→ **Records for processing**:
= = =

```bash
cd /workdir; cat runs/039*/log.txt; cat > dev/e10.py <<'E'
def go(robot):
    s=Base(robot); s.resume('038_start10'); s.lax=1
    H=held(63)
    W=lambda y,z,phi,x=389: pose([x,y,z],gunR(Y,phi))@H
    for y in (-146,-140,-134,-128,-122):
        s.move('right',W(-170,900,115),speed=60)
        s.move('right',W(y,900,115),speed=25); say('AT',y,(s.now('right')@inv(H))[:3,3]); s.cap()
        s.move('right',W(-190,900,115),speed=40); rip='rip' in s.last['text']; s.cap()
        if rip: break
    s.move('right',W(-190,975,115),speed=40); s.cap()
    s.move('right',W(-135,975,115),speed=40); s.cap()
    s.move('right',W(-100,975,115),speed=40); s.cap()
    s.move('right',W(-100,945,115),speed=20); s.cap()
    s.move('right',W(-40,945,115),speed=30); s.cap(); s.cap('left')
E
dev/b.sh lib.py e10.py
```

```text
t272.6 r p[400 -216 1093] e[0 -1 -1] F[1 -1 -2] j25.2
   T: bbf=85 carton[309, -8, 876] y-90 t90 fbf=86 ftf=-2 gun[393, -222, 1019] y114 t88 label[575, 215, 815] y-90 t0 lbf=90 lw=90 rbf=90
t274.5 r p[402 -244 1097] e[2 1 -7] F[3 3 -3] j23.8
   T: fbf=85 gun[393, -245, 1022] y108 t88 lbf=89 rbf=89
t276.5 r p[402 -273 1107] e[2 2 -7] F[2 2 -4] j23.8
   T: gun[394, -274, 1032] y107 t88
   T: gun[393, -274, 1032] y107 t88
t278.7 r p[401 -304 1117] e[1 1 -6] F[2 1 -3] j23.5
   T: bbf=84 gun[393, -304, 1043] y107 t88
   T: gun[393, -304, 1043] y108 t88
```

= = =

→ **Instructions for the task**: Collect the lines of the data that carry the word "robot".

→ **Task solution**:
def go(robot):
    s=Base(robot); s.resume('038_start10'); s.lax=1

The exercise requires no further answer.